All vital rates showed positive relationships with the height of individuals and negative relationships with successional age, with the former having larger effects than the latter. This means that in general the environmental modifications in the forest understorey associated to the successional development of forest structure (Lebrija-Trejos et al., 2011) are detrimental to the demographic success of M. acantholoba , although not all vital processes are affected with the same intensity. These results are consistent with previous observations on the performance of this species in the successional stands (Lebrija-Trejos et al., 2008; Romero, 2014).

Among all vital processes, survival presents a more marked change as succession unfolds. In the initial years of the process, survival probability is close to 1 for all individual sizes, but in subsequent years this probability decreases rapidly, especially for smaller individuals. Lebrija-Trejos et al. (2011) described the environmental factors characteristic of the early stages of secondary succession, such as high soil and air temperatures, as well as low soil water availability. M. acantholoba displays different functional attributes which confer it better performance under these conditions, such as high wood density, low wood water content, narrow leaves, small leaflets, etc. (Romero et al., 2020a, 2020b). Within the guild of pioneer species encompassing few species that are capable of growing under these conditions (Lebrija-Trejos et al., 2010), M. acantholoba stands out as the only species commonly attaining large population sizes (Rozendaal et al., 2016), which is the case in our study. However, as these conditions continue to change in response to the structural community development, other species enter the community which appear to be better competitors for light (Lebrija-Trejos et al., 2011; Dalmaso, Marques, Higuchi, Zwiener & Marques, 2020: Saenz-Pedroza et al., 2020); ultimately, this process of community taxonomic enrichment may be the major driver of the decrease in M. acantholoba ’s survival, thus reducing population size. This possibility is supported by the fact that, at advanced successional ages, the survival probability decreased mainly for small-sized individuals, as observed elsewhere (Saenz-Pedroza et al., 2020). This can be related to a decrease in recruitment, since at this stage light availability has largely decreased in the understory (Lebrija-Trejos et al., 2011), causing a reduction in the production of resprouts and the establishment of newly recruited individuals (Maza-Villalobos, Balvanera & Martínez-Ramos, 2011). As succession unfolds, survival decreases even for medium to large sized organisms, supporting the idea that the mechanisms affecting survival are related to the height of individuals, so that competition for light could be a very relevant factor, as it is directly linked to this feature (Matsuo et al., 2021). Future analyses of light gradients through the canopies of this and other tropical dry forests may confirm this possibility.

Many pioneer species have high individual growth rates in the early years of succession (Galia Selaya, Oomen, Netten, Werger &, Anten, 2008). This growth, reflected in basal area increments, may be the main cause of the increase of biomass in pioneer species, even over fertility (Rozendaal and Chazdon, 2015). In some systems the growth rate decreases as succession advances, presumably due to changes in nutrient availability (Berger, Adams, Grimm &, Hildenbrandt, 2006). However, in the case of M. acantholoba , the growth rate remained relatively constant with successional age, and it was higher for small individuals than for large ones (Fig. 3B). This constant growth rate suggests that mechanisms potentially affecting the survival of individual trees, including decreased light availability, do not affect their growth. Regardless of the cause of the lack of variation in growth rates over time, this process does not appear to be responsible for the changes in basal area along succession; rather, an increase in the number of individuals should explain these changes (Muñoz et al., 2021), which is consistent with the increase in individual density also observed. Thus, individual tree growth may be discarded as a major driver of population dynamics of M. acantholoba over succession.

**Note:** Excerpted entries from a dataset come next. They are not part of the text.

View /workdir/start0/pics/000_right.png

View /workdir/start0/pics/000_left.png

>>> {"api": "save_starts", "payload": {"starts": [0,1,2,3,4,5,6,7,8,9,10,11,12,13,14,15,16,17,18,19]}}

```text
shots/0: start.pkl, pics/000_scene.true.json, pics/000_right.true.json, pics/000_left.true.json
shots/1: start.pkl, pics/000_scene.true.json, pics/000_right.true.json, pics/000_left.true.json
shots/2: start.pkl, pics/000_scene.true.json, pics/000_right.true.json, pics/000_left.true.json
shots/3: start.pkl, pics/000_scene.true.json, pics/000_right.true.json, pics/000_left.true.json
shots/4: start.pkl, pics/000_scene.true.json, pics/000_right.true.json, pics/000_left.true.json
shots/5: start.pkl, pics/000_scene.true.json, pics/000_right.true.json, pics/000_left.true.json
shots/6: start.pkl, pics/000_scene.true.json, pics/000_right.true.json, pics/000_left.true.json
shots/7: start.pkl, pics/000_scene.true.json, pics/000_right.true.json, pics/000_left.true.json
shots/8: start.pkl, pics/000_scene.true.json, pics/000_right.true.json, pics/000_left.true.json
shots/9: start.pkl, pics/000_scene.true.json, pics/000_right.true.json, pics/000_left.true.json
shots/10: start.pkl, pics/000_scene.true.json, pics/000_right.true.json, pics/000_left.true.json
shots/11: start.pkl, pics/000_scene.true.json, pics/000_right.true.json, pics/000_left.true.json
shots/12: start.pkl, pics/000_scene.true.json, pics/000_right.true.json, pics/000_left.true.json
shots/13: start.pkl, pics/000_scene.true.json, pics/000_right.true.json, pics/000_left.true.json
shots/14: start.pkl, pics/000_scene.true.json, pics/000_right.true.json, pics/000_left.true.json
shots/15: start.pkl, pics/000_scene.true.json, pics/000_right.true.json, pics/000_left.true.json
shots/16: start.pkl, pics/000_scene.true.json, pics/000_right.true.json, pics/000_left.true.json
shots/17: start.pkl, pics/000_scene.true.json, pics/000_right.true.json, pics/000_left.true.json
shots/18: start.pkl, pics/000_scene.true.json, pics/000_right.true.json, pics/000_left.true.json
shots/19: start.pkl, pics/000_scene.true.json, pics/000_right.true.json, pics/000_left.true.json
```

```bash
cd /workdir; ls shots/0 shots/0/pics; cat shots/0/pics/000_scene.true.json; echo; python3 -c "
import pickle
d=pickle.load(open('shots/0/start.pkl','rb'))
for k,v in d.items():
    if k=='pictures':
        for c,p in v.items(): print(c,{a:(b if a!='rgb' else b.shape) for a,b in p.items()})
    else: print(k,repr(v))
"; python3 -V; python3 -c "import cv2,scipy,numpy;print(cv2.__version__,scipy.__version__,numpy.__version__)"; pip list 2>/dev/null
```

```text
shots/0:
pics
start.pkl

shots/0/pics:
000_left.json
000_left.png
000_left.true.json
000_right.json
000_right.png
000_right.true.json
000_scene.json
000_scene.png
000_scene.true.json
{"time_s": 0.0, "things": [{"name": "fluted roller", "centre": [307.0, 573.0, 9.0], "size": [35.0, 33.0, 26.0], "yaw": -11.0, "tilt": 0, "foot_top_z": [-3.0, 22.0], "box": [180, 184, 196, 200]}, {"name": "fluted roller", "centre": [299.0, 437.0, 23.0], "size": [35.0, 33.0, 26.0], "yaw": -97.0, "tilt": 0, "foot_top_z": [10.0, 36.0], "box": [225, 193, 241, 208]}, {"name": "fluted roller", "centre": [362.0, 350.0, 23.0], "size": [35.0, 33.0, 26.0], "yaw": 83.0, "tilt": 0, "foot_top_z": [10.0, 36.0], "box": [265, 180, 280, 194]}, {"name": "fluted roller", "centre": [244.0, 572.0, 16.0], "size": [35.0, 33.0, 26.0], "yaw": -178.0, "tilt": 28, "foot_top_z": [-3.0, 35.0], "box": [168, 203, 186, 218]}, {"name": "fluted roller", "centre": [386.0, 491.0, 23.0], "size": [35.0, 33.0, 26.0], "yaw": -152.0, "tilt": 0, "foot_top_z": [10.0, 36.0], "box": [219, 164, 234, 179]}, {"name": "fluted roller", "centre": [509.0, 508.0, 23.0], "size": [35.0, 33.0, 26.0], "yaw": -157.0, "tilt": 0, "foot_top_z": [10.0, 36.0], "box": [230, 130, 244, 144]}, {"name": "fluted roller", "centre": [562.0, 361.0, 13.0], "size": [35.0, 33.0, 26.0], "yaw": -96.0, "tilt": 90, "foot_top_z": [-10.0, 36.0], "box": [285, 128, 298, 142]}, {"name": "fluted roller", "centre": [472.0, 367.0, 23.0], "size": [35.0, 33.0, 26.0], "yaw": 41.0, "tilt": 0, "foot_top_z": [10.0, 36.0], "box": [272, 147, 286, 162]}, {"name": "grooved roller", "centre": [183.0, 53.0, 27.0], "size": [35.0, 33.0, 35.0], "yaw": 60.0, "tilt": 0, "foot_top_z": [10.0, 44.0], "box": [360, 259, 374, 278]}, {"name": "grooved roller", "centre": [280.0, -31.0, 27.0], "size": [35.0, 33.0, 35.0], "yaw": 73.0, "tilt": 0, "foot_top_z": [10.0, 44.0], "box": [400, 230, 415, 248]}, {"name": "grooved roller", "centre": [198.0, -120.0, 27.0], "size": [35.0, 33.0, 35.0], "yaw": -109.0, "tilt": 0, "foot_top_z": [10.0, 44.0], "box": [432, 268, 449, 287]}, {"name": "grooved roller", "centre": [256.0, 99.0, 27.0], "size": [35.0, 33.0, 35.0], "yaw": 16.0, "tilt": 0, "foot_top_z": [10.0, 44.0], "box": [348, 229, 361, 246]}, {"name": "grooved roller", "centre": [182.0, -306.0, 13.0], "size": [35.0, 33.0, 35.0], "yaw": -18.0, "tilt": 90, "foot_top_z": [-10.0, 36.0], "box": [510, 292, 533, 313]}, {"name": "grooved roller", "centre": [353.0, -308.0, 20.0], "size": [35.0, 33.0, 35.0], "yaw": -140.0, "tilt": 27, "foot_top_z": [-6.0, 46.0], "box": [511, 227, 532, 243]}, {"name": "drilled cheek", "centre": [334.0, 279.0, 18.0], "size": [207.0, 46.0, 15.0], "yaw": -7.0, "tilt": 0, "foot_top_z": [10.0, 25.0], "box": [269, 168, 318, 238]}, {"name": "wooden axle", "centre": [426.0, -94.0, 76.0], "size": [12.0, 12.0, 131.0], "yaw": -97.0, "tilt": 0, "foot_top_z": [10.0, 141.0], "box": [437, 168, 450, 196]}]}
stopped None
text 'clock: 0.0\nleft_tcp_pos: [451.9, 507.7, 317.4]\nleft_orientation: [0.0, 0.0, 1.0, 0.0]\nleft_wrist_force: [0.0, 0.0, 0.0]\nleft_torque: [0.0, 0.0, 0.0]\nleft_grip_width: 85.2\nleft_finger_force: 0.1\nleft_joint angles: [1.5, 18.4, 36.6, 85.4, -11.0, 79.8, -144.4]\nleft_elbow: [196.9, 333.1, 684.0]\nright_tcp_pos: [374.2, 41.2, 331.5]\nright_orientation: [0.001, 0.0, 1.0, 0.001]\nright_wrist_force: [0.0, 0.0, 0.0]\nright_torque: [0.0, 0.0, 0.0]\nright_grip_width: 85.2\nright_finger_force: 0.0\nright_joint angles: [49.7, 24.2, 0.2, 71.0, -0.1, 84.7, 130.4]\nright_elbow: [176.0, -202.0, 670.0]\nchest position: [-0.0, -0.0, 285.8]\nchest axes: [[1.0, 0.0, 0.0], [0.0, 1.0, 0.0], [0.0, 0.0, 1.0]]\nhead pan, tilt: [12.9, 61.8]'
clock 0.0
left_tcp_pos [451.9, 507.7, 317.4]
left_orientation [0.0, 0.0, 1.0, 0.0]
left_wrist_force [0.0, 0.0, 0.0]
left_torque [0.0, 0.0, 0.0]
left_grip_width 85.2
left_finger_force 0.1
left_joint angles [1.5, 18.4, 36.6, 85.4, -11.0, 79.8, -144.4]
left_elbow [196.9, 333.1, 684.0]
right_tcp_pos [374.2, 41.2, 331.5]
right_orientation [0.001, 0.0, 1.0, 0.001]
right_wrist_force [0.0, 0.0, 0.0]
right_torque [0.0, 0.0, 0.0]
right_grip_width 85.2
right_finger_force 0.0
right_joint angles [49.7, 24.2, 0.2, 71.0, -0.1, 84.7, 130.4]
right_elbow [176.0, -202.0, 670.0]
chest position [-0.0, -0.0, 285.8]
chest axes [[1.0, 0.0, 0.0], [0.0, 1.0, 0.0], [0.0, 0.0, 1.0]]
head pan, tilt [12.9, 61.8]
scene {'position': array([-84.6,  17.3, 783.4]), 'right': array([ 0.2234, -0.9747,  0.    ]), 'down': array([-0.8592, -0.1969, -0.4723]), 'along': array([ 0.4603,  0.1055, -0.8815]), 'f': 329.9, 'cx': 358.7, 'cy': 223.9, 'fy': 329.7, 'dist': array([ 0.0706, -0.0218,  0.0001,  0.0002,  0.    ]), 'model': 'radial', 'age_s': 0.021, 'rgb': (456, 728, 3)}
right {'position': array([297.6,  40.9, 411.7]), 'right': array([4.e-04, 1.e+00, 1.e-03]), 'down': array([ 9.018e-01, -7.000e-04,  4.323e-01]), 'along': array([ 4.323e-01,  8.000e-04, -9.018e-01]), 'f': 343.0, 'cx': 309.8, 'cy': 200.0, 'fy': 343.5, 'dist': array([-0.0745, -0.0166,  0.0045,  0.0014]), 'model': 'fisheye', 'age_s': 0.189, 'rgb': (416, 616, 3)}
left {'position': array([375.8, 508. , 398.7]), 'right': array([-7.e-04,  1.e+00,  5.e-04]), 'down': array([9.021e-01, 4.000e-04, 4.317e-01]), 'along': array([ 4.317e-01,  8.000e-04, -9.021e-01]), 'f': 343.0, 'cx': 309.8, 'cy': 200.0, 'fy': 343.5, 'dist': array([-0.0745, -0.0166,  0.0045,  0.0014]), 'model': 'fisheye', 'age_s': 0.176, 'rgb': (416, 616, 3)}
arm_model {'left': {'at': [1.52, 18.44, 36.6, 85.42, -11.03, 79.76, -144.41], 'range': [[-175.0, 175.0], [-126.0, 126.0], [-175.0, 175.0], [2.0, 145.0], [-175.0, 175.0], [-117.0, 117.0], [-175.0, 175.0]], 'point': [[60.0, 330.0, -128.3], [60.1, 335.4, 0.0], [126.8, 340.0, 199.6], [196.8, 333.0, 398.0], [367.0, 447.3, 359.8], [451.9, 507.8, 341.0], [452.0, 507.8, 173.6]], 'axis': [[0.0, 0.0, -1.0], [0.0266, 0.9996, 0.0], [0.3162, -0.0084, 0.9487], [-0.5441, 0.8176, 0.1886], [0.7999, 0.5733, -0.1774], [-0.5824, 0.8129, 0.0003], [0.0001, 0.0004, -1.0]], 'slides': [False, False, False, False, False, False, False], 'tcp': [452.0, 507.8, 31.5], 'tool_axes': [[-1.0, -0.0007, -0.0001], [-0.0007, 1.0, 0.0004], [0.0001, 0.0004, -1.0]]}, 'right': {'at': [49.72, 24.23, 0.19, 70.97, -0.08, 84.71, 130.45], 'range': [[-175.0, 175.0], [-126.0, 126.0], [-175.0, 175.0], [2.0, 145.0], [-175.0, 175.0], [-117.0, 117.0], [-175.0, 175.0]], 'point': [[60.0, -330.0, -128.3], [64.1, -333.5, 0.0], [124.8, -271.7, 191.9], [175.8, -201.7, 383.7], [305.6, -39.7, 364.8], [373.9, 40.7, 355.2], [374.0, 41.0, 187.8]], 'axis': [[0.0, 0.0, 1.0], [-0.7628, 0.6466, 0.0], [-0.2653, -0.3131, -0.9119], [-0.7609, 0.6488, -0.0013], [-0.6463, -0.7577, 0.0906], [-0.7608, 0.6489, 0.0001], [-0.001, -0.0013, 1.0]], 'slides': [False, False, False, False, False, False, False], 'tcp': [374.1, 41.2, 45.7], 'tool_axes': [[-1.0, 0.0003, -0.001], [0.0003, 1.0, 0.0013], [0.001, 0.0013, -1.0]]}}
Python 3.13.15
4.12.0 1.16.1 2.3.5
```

Like other vital processes, fecundity was higher for larger individuals and decreased with successional age. Against initial expectations, seed production had very low values from the beginning and did not show an increase in early successional stages. Within the processes involving fecundity, the probability of establishment of individuals recruited from seed was particularly low, since the proportion of seeds that succeed to germinate and establish is extremely low (< 0.0001). In other pioneer species this early stage of the life cycle has already been identified as the bottleneck of their populations (Álvarez-Bullya & Martínez-Ramos, 1992; Martínez-Ramos et al. 2021), mainly due to decreased light availability in the understory (Maza-Villalobos, Balvarena &, Martínez-Ramos, 2011). Thus, the effect of low fecundity added to a decreased survival gradually causes a reduction in population size, since more individuals die than establish. Other studies have found that resprouting in pioneer species may be a more important component of population maintenance than fecundity (Dietze and Clark, 2008). Therefore, due to its low values, we conclude that fecundity can hardly drive the population growth or biomass increase that occurs in M . acantholoba populations during the early phases of succession.